Mary Kom has had a busy day. The country’s most decorated female boxer is in her second promotional event in just six hours. For the second part, Mary Kom has talked about how eSports can be a game for the younger generation.
Other dignitaries on the panel are happy that eSports is part of the Asian Games and sees it as a future Olympic event where India can win a medal.

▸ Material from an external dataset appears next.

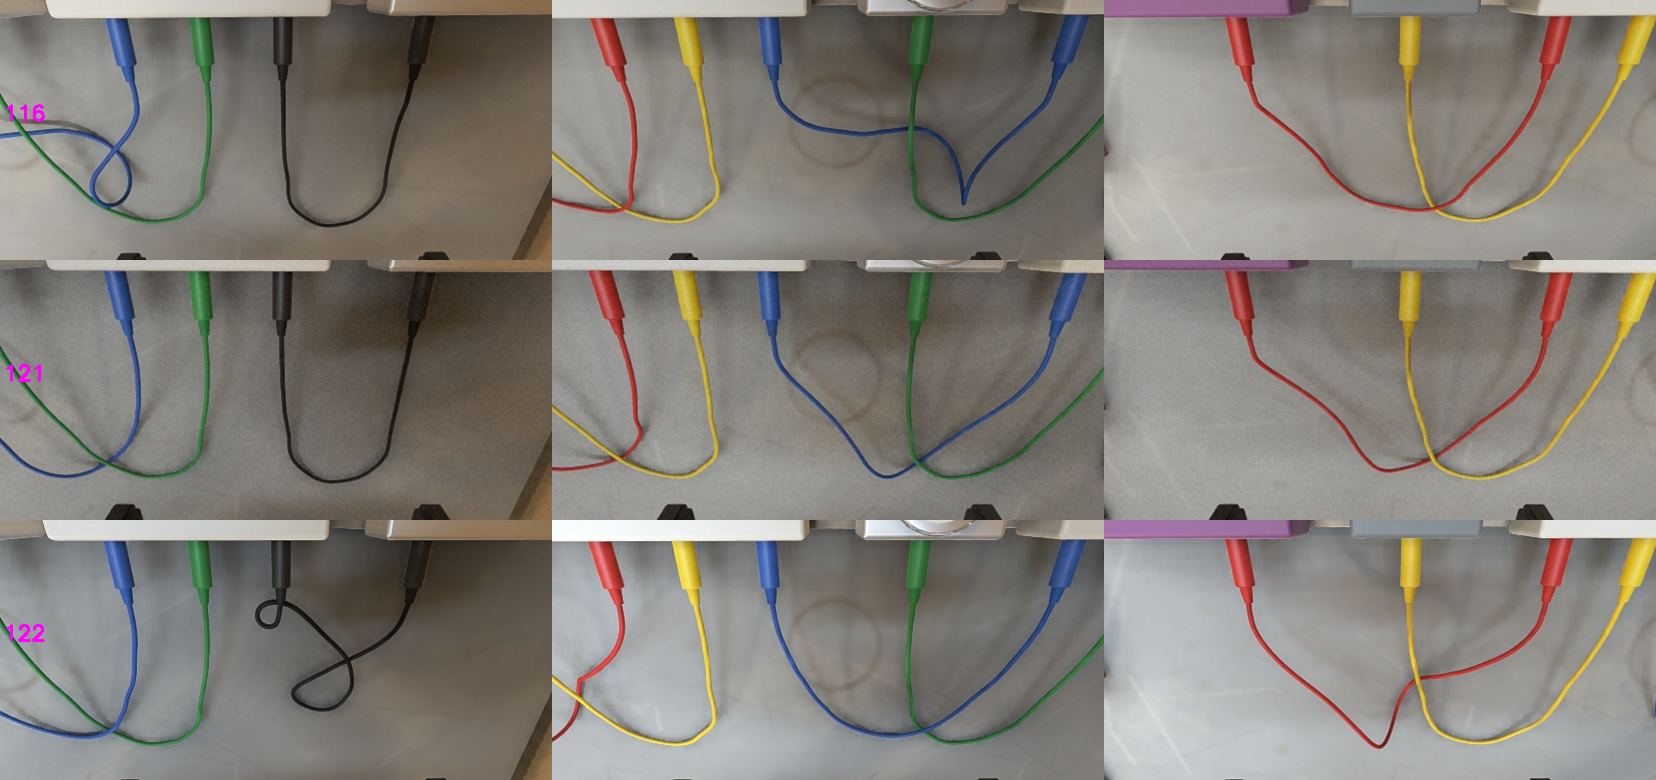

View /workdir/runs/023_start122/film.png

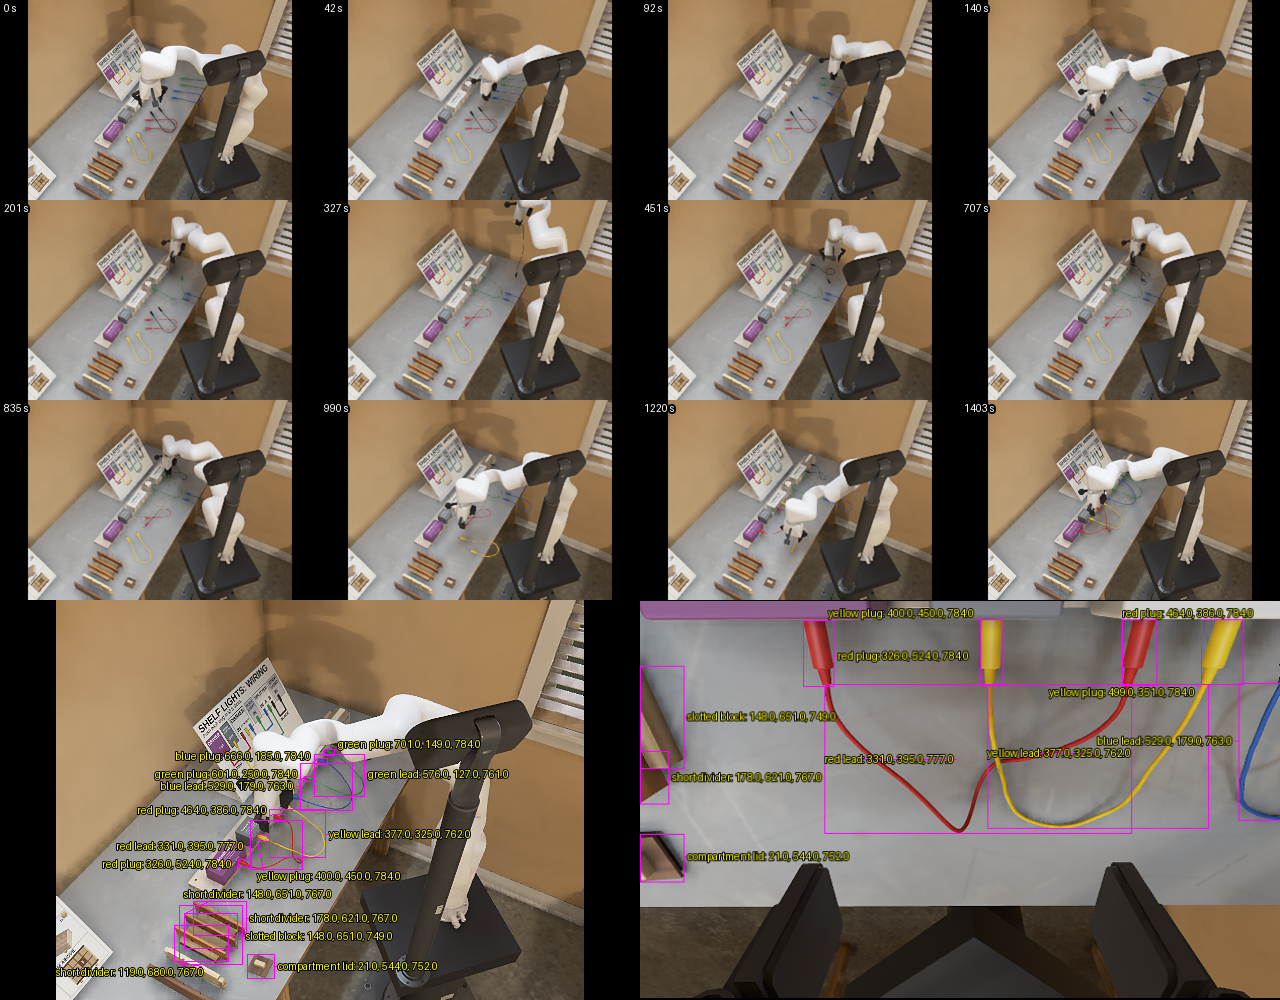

Mary Kom knows the spirit of winning an Olympic medal. Being the only woman boxer in India to win a bronze medal, she is the most prominent boxer in the country.
Now she is bidding for each other. No Indian woman has won two Olympic medals. In a year, Mary Kom will be on a flight to Tokyo and fight for that medal. But the journey has started on a controversial note.
A week ago, she was given direct entry to the World Championships even as her younger rival Nikhat Zareen cried foul after Boxing Federation of India canceled the trial on the day it was scheduled to be held.
Zareen had written a letter to BFI seeking an explanation as to why the trials were canceled. However, a BFI official later said that she was young and being protected.
Now, Mary Kom has called for a change in the selection policy altogether.
“BFI should decide who should go and hold no trials for the boxers who are playing consistently,” Mary Kom said. “Those boxers should get direct quota to tournaments.”
Citing examples from badminton, Mary Kom answered why PV Sindhu and Saina Nehwal were given direct entrances at the ongoing World Championships.
“They did not hold any trial. Why is our case there is always a trial?” she asked.
While badminton works on a structure of world rankings which determine who qualifies for the World championship, there is no such system in boxing, and the national federations decide the entries according to their stipulated criteria.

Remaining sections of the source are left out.